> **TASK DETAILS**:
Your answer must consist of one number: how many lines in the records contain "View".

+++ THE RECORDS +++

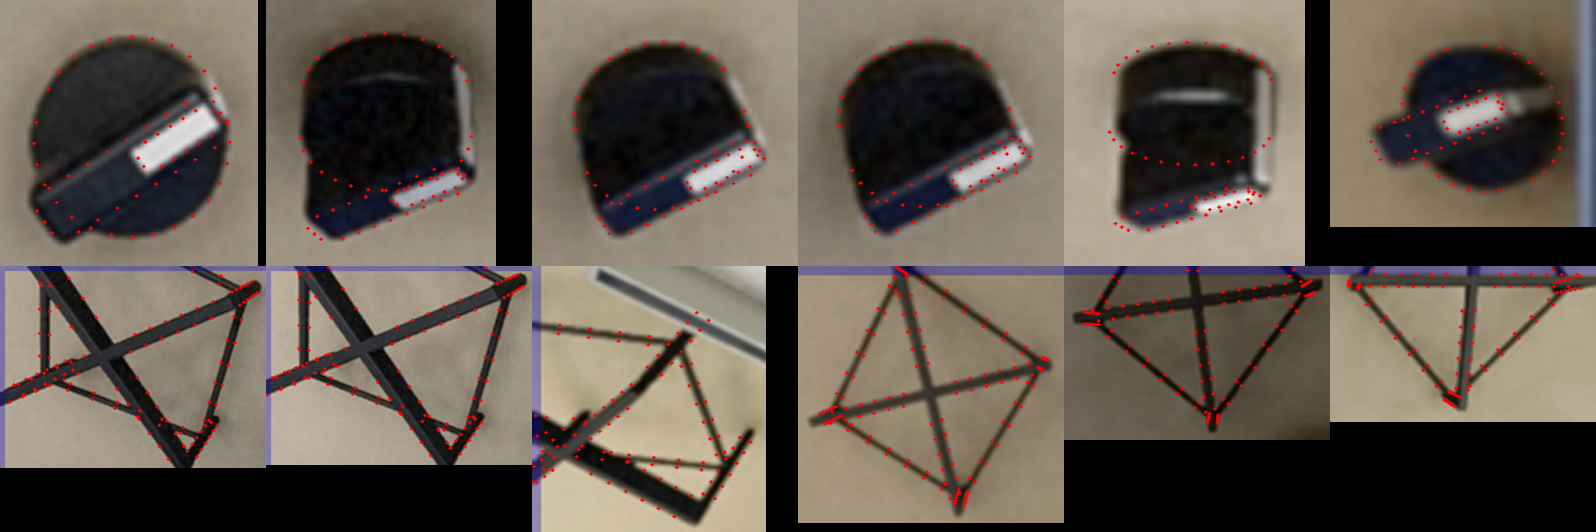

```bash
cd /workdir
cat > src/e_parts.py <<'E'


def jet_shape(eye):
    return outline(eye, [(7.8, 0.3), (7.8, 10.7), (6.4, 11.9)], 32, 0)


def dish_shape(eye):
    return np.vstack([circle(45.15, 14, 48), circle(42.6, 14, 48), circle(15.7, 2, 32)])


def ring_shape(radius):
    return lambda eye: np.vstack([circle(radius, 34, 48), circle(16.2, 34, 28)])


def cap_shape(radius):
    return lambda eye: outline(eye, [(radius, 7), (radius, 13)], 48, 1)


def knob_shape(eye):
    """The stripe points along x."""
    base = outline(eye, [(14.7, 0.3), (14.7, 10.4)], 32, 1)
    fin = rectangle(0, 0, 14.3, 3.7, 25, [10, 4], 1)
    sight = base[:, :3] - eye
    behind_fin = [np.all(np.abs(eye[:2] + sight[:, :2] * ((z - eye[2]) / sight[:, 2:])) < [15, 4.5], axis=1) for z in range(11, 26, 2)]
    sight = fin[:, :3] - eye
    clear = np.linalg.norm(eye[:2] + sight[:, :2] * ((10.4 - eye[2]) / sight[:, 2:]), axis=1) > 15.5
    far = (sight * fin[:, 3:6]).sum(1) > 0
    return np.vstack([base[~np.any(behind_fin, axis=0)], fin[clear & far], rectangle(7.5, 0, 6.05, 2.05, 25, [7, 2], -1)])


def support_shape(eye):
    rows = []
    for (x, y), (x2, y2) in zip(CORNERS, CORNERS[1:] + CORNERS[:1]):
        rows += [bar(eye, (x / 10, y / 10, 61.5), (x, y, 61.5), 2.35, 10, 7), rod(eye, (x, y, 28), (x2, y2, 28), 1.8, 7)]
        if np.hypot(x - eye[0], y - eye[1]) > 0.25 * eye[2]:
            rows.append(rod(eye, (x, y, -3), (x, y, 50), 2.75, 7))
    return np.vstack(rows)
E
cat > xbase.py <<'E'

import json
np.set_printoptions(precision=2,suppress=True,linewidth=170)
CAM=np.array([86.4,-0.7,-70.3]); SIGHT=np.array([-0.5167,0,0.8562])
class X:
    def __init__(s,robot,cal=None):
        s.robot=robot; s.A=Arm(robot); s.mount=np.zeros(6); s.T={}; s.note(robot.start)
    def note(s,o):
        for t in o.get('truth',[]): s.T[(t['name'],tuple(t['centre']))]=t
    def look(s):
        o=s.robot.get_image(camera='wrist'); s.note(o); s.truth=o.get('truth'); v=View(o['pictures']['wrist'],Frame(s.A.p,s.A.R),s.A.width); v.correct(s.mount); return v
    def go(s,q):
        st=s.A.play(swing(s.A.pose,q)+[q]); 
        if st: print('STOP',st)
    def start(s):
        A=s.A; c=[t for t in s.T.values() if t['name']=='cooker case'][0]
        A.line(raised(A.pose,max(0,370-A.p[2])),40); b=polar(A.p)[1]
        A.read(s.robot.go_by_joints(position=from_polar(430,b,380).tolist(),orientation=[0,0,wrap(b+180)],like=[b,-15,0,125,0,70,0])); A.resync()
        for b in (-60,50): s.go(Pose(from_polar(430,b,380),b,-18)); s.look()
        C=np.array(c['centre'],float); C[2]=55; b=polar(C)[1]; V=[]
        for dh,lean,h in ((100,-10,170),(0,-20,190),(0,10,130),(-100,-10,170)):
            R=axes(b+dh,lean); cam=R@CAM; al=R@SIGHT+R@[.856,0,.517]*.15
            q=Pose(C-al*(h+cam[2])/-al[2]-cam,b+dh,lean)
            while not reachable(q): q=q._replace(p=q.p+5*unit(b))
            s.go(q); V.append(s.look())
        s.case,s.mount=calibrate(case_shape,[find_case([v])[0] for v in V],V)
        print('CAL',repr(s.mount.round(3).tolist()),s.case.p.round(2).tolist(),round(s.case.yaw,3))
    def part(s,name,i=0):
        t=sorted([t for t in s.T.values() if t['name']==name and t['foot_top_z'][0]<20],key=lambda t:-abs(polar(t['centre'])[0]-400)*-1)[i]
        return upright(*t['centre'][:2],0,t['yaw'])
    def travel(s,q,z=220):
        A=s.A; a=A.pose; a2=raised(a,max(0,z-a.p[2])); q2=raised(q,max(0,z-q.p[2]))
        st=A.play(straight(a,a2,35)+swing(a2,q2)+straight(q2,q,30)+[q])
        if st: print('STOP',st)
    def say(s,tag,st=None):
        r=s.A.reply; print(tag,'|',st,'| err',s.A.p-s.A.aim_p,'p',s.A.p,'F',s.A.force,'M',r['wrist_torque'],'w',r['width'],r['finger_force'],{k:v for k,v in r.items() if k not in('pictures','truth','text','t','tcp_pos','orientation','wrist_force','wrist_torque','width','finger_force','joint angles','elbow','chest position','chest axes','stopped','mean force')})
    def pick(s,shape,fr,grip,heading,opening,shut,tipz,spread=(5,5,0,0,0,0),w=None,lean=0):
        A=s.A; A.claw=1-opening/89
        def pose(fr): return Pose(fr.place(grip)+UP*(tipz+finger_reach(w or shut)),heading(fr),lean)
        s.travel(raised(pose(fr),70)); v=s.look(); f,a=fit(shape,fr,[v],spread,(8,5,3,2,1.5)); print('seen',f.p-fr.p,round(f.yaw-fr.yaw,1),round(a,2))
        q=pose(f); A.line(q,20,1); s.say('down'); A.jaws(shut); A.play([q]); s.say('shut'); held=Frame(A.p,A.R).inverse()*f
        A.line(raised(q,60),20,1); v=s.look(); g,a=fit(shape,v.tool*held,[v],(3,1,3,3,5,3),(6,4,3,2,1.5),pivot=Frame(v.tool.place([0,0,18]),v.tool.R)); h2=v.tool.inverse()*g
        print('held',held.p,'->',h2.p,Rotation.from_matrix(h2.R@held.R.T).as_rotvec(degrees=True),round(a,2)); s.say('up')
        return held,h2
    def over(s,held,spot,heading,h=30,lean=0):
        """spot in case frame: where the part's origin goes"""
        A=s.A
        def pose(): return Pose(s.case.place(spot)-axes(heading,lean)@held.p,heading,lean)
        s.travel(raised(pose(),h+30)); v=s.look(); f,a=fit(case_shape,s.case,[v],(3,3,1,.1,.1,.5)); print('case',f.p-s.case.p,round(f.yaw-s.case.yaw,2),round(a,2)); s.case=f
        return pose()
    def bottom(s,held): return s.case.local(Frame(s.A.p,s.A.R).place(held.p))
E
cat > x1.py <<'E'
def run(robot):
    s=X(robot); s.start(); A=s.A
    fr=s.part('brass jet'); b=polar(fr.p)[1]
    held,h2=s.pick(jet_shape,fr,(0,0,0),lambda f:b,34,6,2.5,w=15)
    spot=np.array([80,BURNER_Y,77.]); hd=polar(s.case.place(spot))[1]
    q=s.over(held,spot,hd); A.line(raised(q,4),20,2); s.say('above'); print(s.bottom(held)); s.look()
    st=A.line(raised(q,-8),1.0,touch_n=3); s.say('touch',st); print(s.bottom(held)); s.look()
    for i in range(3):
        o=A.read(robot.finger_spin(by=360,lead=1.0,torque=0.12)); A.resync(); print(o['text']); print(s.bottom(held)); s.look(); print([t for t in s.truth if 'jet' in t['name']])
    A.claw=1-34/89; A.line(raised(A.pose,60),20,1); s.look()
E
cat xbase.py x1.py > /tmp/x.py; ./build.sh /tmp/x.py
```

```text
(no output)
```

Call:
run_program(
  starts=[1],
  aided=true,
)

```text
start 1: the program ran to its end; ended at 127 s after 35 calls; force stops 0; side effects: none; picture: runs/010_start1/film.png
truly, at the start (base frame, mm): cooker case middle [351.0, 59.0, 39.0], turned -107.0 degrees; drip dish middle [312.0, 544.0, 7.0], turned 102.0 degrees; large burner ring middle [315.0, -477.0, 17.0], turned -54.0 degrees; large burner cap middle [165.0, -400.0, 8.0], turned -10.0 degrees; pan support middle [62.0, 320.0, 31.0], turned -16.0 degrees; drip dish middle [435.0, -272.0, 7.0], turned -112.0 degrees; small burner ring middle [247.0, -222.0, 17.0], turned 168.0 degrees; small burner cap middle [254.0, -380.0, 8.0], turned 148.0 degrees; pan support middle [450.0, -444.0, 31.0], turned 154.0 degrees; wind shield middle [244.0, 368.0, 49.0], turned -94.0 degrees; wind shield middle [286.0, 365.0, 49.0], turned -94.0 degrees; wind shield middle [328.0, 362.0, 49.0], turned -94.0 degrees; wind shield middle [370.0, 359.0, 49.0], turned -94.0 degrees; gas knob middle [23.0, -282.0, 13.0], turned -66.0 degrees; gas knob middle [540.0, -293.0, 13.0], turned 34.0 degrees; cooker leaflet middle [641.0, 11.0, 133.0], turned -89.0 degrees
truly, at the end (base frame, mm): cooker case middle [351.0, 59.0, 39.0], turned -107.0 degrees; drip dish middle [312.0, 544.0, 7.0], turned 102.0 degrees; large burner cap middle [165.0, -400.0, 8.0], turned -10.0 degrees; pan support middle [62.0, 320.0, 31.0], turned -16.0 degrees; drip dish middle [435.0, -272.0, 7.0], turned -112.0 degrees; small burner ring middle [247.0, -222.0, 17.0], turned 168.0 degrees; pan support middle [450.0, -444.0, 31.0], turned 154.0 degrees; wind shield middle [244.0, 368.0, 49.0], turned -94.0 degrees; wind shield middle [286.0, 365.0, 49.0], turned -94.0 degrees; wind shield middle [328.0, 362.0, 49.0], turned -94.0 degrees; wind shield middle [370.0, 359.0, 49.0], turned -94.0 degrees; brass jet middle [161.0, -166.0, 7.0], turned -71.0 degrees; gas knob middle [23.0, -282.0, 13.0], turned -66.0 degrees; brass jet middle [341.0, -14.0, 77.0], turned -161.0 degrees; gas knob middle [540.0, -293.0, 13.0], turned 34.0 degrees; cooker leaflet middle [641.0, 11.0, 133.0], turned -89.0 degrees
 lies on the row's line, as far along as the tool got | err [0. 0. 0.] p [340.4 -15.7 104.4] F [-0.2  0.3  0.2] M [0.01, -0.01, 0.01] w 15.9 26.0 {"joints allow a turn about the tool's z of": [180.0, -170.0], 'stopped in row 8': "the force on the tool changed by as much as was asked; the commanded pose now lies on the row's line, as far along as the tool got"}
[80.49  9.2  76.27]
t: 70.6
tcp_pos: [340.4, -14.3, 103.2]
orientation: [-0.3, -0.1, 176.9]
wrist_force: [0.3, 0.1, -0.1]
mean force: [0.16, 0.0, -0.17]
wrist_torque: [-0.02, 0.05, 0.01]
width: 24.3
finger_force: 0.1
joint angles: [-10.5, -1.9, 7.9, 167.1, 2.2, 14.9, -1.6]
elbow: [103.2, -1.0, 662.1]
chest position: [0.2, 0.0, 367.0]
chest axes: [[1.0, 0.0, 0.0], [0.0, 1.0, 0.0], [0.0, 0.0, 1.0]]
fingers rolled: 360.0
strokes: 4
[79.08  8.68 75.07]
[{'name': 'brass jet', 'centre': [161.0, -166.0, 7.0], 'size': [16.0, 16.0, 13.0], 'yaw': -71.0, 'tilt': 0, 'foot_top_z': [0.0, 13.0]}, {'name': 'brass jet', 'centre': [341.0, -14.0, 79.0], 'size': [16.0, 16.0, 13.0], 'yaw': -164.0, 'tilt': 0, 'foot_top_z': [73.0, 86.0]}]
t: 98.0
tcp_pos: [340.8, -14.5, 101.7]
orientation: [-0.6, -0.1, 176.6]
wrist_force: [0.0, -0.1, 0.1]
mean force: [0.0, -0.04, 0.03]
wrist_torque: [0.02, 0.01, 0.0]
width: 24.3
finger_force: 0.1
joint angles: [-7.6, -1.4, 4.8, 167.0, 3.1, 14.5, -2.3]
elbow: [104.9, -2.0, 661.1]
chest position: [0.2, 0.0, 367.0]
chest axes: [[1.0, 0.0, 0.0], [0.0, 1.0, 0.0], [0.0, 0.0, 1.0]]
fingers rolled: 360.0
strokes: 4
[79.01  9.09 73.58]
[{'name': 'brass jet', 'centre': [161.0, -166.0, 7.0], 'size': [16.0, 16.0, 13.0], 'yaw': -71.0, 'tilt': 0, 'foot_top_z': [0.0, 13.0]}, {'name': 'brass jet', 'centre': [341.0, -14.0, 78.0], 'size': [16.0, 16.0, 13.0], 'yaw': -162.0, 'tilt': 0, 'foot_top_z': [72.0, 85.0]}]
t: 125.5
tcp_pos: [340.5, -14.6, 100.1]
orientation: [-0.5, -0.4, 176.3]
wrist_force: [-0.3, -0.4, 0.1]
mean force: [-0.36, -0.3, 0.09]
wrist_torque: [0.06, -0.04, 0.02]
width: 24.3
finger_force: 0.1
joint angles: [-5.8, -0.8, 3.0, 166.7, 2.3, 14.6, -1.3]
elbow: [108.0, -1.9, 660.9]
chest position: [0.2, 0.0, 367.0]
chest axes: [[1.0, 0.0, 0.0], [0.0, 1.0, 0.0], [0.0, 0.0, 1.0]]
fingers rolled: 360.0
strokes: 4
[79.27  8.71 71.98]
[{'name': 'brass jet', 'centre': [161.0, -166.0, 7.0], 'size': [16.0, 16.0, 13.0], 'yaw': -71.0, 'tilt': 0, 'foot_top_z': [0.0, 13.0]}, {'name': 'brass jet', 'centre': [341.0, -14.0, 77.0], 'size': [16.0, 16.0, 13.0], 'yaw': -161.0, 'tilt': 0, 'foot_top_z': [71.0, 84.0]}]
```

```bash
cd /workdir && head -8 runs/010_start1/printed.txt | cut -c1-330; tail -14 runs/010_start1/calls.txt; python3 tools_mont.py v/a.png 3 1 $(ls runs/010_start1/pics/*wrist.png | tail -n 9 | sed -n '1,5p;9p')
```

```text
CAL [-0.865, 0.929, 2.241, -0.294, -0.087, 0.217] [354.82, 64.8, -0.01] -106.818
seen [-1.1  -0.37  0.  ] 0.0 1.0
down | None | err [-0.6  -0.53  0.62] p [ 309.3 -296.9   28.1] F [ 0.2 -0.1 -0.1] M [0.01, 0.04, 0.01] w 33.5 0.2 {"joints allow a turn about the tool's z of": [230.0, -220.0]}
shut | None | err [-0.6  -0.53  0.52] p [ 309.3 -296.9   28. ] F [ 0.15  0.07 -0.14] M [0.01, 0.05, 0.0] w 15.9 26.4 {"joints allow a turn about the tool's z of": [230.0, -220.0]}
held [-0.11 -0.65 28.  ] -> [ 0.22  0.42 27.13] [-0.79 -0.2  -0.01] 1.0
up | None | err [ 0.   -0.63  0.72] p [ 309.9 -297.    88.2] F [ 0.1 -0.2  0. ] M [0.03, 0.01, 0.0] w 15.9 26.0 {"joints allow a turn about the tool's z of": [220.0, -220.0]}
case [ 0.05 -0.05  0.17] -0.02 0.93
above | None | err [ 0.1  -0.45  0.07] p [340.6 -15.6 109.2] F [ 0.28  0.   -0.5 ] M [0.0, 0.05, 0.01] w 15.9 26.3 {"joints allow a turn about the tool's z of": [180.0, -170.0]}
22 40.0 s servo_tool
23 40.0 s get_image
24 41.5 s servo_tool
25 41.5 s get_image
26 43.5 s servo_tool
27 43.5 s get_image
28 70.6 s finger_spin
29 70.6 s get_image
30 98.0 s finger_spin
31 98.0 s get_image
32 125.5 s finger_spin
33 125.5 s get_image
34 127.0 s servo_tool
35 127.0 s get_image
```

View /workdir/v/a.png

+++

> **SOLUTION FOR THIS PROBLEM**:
2